One step beyond fat-free milk is “mylk” — milk made from rice, soy, or almonds to name a few.

Although designed to provide something for lactate-intolerant folks to pour over their cereal in the morning, it’s been taken over by the health conscious as the “in” milk alternative. That hasn’t been lost on coffee chains like Starbucks, who now offer the dairy substitute for their lattes, cappuccinos, cafe mistos, macchiatos, mochas, and their ever-growing list of other concoctions.

But that’s not all: Cashew milk, coconut milk, oat milk, macadamia nut milk, walnut milk, and peanut milk (which comes out purple!) have joined the list of dairy milk substitutes. Hemp milk is yet another one, which sounds suspiciously like something cooked up by a 1960’s rock group. It’s not clear at this point whether one drinks hemp milk or smokes it.

Pumpkin Spice

Add pumpkin spice to that list of coffee drink additives served at Starbucks. It’s been cropping up right around Thanksgiving in recent years, and mimics the smell and taste of the cinnamon, ginger, and cloves every pumpkin pie requires to make it a proper pumpkin pie.

Pumpkin spice has since invaded other food products, and is even offered as an air freshener.

The pumpkin spice rage has finally reached the point where Starbucks created a “safe space” Facebook page called the Leaf Rakers Society. It even has its own motto: “I believe it’s fall.” The page provides a place where pumpkin spice aficionados can congregate and discuss the beauty of cinnamon and cloves without fear of being mocked by Philistine non-believers.

“This group serves as a forum where we constructively work together with Mother Nature to help Autumn arrive earlier in the calendar year,” the page description says. “Maybe we get rid of August, or something?”

To be clear, I like pumpkin pie also. I just don’t want it in my coffee.

Tapas

Tapas come to us from Spain, and are small plates of edibles. Think of them as hors d’oeuvres or canapés but with a Spanish accent. With Spain being a Mediterranean country, tapas go hand-in-hand with that healthy diet theme.
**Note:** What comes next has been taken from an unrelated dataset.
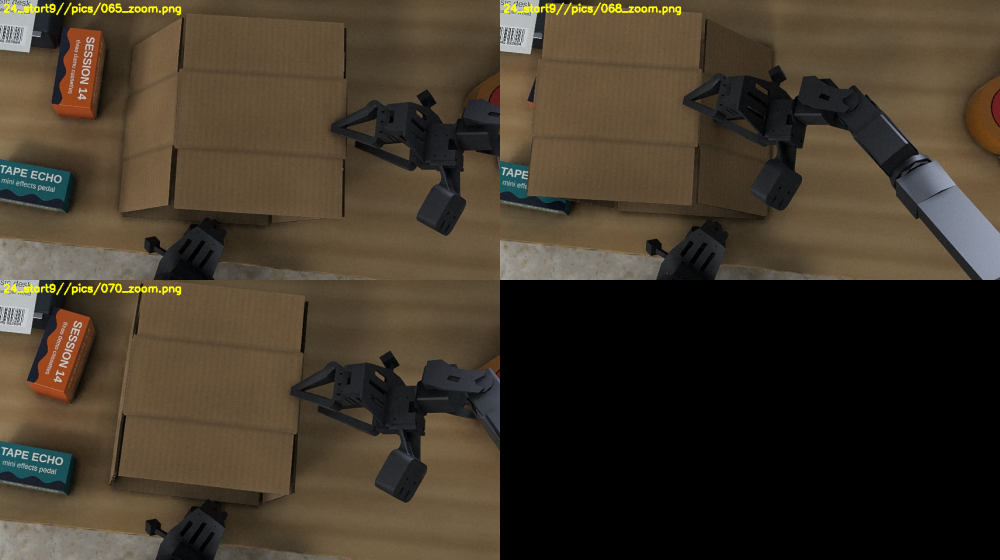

Just like the fondue rage of the 1960s, tapas have led to tapas parties. Unlike the fondue parties, however, the host rather than the guests pretty much has to prepare the food on his own, which can be a bit of a bummer if you’ve invited a lot of friends over.

Accordingly, tapas parties are primarily recommended for people who like to show off their culinary skills (or the skills of their caterer).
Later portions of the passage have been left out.